Association of serum progesterone levels on the transfer day with pregnancy outcomes in hormone replacement frozen-thawed cycles with oral dydrogesterone for strengthened luteal phase support.

OBJECTIVE: To investigate the relationship between serum progesterone (P) levels on the day of blastocyst transfer and pregnancy outcomes in frozen-thawed embryo transfer (FET) cycles using hormone replacement therapy (HRT) with oral dydrogesterone for strengthened luteal phase support (LPS). MATERIALS AND METHODS: This was a retrospective study including 1176 FET cycles. All patients received 40 mg of intramuscular (IM) P daily for endometrium transformation plus oral dydrogesterone 10 mg BID from transfer day for strengthened LPS. Pregnancy outcomes were compared between serum P levels on the transfer day ≥10 ng/ml and <10 ng/ml.
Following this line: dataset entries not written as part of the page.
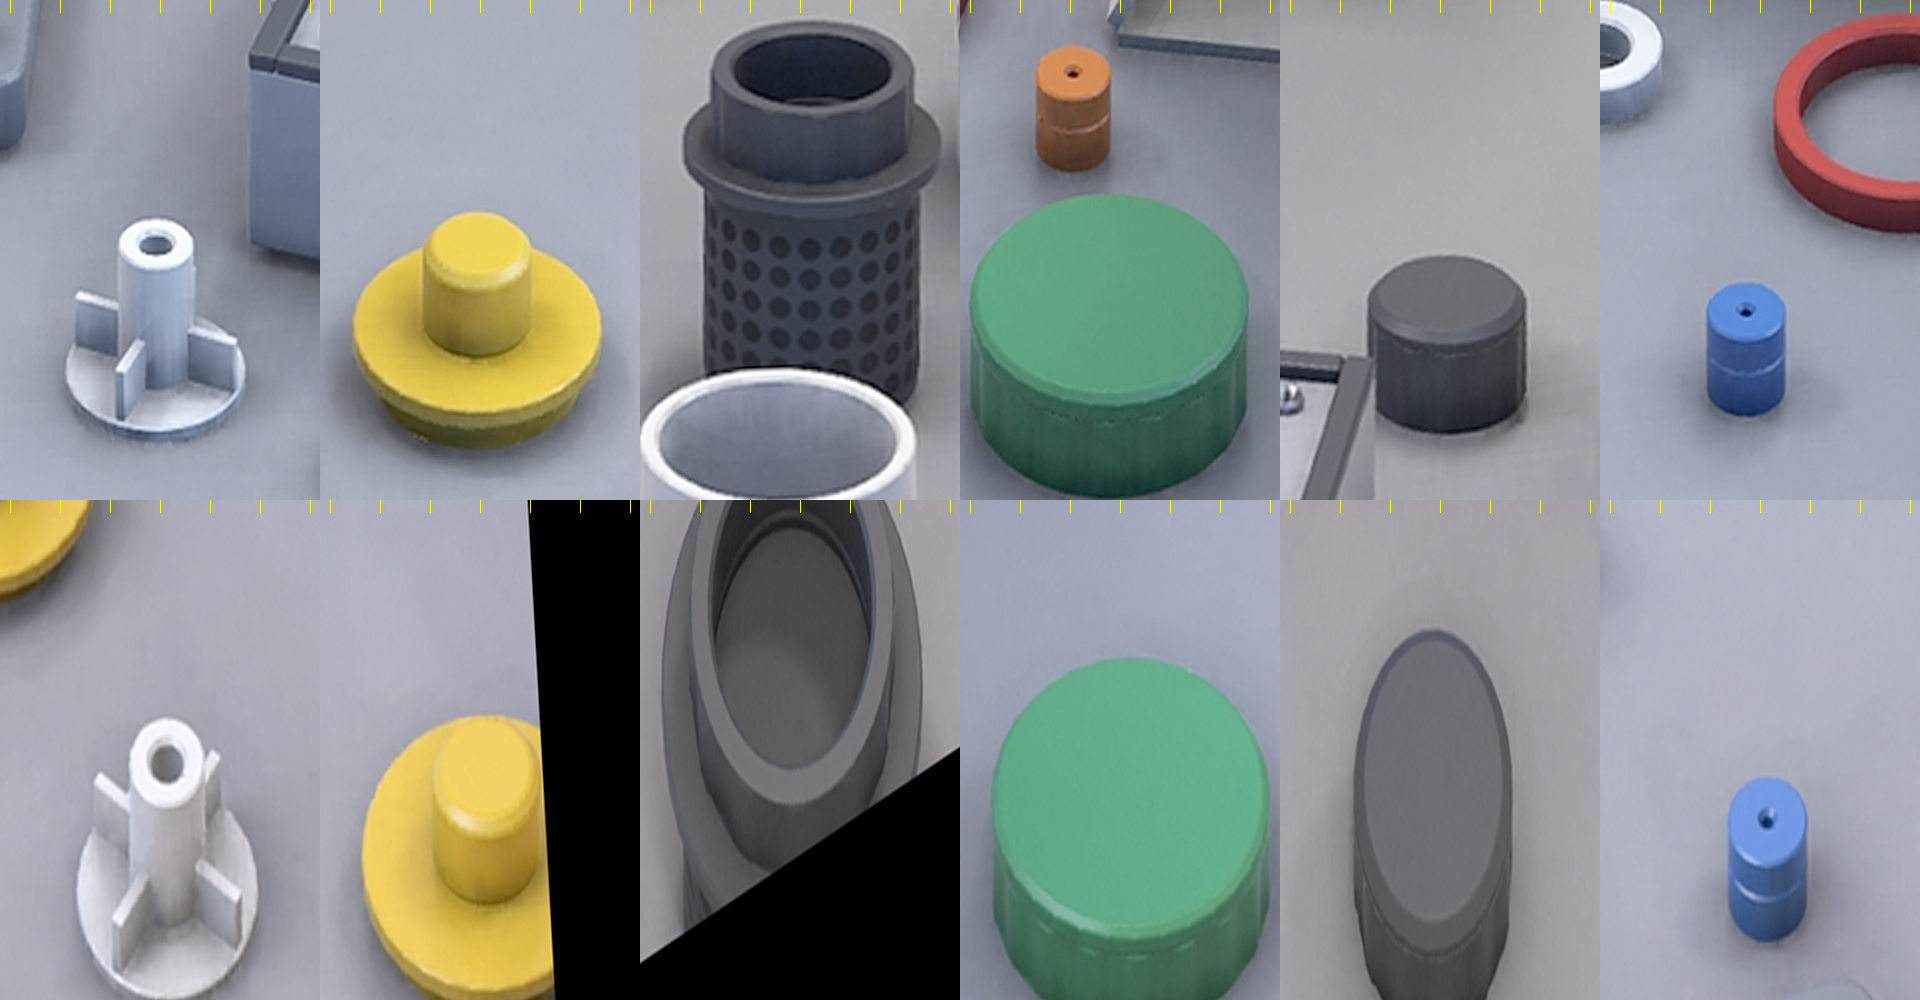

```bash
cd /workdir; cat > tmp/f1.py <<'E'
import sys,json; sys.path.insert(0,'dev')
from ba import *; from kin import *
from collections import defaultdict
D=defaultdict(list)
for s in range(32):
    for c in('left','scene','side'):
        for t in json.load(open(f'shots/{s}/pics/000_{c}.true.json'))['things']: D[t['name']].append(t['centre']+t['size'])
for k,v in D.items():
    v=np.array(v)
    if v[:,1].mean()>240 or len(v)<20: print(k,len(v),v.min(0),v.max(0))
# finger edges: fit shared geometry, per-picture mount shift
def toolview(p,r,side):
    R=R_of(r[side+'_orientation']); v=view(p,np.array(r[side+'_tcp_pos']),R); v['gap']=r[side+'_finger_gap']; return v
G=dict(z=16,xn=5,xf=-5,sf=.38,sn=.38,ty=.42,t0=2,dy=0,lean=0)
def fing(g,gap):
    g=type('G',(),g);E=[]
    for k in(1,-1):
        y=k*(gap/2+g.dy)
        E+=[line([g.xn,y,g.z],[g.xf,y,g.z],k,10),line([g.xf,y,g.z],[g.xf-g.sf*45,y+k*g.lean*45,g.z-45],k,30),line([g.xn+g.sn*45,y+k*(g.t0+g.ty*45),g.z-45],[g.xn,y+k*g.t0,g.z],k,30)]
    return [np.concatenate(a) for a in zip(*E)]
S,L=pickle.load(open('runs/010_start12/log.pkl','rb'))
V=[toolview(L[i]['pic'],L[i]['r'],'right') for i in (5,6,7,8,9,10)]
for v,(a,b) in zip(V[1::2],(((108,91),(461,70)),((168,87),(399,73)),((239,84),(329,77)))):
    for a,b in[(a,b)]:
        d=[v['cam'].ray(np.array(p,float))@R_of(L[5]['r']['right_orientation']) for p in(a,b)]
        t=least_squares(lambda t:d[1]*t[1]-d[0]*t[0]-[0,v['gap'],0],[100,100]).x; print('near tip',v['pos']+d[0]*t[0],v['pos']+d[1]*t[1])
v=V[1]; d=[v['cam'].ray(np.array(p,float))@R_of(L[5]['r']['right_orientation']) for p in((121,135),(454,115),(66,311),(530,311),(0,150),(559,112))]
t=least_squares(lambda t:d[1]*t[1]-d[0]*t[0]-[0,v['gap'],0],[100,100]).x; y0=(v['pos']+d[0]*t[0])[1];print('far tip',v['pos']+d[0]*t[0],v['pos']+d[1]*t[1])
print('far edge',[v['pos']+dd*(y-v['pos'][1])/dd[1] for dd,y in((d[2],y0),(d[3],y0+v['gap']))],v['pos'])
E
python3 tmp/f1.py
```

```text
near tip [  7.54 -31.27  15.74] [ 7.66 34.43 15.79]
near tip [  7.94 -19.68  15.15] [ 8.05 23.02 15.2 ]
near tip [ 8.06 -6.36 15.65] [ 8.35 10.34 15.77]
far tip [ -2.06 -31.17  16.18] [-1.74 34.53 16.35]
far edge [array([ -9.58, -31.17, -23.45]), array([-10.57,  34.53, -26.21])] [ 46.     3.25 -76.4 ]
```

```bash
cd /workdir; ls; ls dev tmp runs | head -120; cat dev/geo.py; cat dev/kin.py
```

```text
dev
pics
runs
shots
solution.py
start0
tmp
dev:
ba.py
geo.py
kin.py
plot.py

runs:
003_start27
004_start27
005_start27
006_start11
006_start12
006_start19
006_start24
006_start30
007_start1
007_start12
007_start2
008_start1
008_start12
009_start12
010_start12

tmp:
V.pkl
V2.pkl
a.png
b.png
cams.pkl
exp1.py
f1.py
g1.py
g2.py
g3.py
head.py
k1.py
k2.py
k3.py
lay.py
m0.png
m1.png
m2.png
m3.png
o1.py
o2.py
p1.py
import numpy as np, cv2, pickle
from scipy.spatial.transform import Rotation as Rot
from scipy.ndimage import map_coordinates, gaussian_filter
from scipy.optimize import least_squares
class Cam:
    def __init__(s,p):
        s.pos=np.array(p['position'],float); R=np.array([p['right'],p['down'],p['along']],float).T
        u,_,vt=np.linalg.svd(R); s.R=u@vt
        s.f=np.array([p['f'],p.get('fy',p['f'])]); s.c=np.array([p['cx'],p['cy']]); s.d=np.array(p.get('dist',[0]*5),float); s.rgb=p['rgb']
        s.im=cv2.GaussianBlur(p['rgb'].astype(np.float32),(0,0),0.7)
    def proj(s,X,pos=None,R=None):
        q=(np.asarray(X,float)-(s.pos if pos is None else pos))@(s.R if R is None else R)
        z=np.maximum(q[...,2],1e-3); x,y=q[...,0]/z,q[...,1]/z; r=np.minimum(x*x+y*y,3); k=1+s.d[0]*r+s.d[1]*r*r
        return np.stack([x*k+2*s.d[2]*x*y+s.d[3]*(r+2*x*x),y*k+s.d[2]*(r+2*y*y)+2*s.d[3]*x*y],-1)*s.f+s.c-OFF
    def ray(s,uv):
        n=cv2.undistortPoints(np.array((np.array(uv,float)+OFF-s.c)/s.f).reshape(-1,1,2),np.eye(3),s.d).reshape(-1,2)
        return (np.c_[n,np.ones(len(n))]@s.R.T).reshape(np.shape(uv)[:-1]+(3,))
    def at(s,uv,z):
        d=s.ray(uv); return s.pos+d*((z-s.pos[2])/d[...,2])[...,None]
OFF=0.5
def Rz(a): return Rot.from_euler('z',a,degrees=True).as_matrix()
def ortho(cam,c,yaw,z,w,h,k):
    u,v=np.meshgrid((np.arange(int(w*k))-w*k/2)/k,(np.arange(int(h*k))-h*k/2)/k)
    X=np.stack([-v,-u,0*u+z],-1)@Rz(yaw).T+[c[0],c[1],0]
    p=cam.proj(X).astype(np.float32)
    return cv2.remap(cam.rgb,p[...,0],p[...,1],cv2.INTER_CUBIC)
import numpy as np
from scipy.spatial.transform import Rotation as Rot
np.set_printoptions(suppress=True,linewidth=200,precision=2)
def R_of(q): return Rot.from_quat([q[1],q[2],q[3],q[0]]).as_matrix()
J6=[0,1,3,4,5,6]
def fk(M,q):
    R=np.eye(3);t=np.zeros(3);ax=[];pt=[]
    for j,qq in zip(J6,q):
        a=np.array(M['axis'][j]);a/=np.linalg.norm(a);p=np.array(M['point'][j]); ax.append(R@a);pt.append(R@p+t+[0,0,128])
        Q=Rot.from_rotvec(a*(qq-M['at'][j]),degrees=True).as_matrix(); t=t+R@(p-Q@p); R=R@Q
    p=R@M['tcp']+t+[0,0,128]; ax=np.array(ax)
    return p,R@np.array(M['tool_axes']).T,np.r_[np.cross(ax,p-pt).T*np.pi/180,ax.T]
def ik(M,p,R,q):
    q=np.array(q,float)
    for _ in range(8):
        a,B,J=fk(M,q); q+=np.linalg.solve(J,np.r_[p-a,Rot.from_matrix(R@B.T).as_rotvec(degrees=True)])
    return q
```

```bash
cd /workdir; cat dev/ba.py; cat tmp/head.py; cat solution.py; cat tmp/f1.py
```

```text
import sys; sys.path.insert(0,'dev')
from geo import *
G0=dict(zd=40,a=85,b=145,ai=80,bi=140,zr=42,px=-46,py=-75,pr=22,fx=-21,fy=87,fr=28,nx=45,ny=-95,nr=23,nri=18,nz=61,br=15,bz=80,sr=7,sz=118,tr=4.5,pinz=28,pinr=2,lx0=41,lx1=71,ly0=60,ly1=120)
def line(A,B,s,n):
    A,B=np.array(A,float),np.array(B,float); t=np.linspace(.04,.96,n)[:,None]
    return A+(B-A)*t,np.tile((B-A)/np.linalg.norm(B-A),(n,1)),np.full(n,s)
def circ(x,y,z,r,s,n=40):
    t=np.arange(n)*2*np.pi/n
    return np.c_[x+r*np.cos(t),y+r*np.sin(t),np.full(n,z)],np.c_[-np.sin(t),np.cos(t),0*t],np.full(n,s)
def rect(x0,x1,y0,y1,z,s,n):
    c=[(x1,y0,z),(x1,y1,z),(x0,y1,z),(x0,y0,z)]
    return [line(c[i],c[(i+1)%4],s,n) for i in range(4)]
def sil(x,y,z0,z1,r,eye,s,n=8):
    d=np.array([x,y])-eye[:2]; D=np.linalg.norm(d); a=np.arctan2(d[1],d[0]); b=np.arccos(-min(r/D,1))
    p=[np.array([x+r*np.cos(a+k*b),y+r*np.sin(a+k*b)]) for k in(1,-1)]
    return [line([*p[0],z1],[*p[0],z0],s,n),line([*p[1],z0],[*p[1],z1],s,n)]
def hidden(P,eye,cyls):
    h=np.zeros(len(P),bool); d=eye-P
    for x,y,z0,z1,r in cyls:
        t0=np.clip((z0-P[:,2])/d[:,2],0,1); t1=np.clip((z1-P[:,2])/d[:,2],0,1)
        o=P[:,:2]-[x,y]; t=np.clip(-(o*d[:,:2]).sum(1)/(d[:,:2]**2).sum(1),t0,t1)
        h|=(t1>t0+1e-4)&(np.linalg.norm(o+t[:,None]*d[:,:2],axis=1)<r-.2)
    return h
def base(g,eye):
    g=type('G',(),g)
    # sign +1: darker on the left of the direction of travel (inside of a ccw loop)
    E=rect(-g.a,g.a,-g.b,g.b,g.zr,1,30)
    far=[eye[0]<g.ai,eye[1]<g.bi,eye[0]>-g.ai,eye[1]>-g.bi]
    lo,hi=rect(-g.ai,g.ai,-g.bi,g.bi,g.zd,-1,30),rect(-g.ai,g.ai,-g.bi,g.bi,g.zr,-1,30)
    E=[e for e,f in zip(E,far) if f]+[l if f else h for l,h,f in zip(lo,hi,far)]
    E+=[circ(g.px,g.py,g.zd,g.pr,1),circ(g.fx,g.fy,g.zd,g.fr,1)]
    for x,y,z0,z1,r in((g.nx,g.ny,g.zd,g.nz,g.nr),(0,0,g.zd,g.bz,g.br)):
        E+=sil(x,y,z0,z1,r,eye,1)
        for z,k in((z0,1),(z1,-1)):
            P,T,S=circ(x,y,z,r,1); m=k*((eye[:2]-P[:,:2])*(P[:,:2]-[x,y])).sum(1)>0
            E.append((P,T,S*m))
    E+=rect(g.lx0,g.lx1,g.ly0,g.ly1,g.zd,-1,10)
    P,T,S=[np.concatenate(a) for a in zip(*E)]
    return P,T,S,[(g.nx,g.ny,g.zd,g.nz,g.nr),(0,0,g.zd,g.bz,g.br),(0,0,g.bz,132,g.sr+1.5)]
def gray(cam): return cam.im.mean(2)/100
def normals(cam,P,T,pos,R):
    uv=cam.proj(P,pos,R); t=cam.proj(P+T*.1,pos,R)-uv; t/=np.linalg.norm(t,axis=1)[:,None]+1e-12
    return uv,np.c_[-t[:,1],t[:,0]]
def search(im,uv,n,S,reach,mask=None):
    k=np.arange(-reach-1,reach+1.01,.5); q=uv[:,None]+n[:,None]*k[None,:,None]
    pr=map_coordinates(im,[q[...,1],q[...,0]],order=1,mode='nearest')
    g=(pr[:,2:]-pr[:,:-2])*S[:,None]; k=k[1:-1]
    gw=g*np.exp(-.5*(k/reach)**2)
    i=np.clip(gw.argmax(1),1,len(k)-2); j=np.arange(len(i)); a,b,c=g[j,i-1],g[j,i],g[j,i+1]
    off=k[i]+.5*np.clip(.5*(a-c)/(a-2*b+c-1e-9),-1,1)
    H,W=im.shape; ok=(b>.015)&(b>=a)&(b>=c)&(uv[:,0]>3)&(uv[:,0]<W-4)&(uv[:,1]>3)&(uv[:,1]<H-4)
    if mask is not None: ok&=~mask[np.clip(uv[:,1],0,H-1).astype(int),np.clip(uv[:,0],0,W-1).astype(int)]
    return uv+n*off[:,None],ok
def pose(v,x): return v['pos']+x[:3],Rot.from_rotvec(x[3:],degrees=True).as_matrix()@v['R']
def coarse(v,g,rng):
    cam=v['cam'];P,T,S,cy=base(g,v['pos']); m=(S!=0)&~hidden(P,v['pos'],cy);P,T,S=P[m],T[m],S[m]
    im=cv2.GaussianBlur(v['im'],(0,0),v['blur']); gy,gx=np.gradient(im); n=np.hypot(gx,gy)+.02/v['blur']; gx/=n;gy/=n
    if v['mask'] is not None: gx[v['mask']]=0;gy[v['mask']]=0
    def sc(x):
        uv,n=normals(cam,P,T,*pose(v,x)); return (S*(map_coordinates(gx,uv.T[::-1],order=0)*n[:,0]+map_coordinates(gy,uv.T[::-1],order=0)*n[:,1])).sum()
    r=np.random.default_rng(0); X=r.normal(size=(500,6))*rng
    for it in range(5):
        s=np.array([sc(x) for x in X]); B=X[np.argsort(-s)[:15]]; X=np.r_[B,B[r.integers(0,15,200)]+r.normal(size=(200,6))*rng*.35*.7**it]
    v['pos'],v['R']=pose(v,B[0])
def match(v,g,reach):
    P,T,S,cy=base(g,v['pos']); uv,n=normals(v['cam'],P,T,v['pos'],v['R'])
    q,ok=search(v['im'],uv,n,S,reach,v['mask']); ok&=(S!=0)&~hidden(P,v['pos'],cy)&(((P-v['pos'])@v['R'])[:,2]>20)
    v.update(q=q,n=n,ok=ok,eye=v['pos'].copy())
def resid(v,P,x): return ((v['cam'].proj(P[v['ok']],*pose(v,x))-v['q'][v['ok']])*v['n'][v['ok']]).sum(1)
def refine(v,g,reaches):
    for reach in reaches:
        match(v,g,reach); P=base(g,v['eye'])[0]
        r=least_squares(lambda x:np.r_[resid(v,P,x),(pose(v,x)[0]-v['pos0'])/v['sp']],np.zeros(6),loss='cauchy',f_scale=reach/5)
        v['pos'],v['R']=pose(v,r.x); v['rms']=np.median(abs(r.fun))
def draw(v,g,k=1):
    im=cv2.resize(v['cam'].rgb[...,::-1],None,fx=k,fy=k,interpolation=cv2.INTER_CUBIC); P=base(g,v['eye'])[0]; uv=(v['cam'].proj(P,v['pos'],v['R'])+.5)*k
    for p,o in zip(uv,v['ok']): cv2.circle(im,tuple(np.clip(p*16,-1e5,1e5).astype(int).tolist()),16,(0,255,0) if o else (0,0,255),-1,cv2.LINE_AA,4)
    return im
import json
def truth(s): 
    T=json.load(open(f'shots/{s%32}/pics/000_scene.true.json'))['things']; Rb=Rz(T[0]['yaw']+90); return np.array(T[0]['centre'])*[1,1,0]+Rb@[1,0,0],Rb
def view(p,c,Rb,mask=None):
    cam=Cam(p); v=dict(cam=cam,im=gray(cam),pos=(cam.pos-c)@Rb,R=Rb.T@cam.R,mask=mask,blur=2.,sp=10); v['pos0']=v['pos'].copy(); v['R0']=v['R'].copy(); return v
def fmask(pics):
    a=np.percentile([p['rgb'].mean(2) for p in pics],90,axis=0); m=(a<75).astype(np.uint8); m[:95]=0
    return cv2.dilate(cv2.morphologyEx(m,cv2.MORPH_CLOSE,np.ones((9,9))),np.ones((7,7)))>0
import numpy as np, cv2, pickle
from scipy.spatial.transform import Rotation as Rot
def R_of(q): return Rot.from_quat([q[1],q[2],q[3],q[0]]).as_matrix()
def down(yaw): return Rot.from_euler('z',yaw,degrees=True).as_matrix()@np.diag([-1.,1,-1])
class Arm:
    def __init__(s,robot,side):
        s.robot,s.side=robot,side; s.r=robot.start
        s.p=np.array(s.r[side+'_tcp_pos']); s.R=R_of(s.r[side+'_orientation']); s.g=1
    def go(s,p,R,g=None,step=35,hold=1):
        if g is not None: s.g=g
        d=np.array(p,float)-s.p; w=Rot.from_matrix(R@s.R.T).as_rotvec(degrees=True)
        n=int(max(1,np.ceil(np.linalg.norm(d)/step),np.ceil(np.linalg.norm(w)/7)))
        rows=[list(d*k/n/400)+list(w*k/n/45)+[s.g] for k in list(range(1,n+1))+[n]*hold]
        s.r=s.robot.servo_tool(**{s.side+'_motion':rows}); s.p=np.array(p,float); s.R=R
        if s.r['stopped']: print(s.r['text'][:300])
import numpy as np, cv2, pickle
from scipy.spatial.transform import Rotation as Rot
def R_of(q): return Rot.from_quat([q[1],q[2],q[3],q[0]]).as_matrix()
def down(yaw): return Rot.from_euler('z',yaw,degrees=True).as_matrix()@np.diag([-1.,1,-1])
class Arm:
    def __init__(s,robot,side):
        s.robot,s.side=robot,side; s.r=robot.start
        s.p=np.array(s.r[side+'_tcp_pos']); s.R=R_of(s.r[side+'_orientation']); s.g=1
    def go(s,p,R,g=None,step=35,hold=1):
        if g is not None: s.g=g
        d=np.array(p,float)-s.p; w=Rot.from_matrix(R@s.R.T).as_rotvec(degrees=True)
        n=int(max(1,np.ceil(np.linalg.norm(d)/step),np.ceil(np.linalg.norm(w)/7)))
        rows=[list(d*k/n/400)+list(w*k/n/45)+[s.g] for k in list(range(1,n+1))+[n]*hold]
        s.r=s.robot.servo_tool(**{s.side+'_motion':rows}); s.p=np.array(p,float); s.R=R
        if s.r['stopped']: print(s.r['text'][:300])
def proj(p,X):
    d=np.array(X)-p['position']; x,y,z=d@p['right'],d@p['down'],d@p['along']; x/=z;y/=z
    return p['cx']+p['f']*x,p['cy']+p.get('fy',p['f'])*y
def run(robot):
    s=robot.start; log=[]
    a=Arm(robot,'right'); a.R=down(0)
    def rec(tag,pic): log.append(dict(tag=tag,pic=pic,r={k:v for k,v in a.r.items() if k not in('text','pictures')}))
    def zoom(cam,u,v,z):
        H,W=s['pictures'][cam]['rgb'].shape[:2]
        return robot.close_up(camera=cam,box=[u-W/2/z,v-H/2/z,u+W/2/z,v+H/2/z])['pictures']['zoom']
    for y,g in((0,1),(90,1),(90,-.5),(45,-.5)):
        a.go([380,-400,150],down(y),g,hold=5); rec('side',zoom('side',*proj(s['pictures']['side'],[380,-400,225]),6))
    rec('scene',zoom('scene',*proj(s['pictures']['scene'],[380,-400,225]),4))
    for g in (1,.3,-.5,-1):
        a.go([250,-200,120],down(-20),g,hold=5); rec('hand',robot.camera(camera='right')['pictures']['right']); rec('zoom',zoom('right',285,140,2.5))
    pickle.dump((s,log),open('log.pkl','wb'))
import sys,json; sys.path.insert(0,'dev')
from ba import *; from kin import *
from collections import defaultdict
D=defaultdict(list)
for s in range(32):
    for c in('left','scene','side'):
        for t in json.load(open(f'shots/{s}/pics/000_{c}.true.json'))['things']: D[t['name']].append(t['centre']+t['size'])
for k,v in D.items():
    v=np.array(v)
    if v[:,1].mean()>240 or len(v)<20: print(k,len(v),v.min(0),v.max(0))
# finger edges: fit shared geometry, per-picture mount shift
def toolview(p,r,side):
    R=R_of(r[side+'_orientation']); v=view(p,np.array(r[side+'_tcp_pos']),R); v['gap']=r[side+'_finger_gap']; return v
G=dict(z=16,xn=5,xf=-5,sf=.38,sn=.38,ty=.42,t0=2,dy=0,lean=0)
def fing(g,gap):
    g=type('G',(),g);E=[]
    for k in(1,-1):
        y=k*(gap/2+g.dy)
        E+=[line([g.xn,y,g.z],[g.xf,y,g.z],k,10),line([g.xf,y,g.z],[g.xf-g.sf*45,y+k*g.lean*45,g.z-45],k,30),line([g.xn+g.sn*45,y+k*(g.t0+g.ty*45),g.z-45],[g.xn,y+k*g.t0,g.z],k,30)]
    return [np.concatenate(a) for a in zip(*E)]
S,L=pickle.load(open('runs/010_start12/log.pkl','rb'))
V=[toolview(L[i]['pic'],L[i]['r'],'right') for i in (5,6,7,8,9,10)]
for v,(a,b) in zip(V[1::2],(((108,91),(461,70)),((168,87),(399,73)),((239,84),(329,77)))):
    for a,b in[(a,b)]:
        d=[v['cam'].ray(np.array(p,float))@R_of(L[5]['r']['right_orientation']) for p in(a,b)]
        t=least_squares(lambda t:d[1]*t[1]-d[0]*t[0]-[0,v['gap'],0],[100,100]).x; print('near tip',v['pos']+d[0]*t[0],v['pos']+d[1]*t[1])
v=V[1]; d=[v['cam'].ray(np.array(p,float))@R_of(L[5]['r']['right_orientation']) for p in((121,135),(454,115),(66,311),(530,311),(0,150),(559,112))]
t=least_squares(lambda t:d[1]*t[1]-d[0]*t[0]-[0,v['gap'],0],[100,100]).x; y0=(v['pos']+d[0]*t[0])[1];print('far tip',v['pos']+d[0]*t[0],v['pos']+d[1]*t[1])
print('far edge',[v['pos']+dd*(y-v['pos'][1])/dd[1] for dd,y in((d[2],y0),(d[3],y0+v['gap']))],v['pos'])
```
Furthermore, cycles were divided into 10 groups by deciles of P and ongoing pregnancy rate (OPR) was calculated in each group. Analyses using deciles of serum P were completed to see if these could create further prognostic power. RESULTS: No differences were observed in clinical pregnancy rates (CPRs), OPRs and live birth rates (LBRs) between serum P levels ≥10 ng/ml and <10 ng/ml. Patients with serum P levels <5.65 ng/ml (10th percentile) had a significantly lower OPR (48.31% vs. 58.98%, p = 0.03) and LBR (43.22% vs. 57.75%, p = 0.003) than the rest of the patients. Multivariate logistic regression analysis showed serum P levels on the transfer day were not associated with pregnancy outcomes. CONCLUSION: Measuring serum P levels on the day of HRT-FET is of clinical importance. Lower serum P levels impact the success of HRT-FET cycles, suggesting that there may be a threshold below which it is difficult to improve pregnancy outcomes via oral dydrogesterone to strengthen LPS.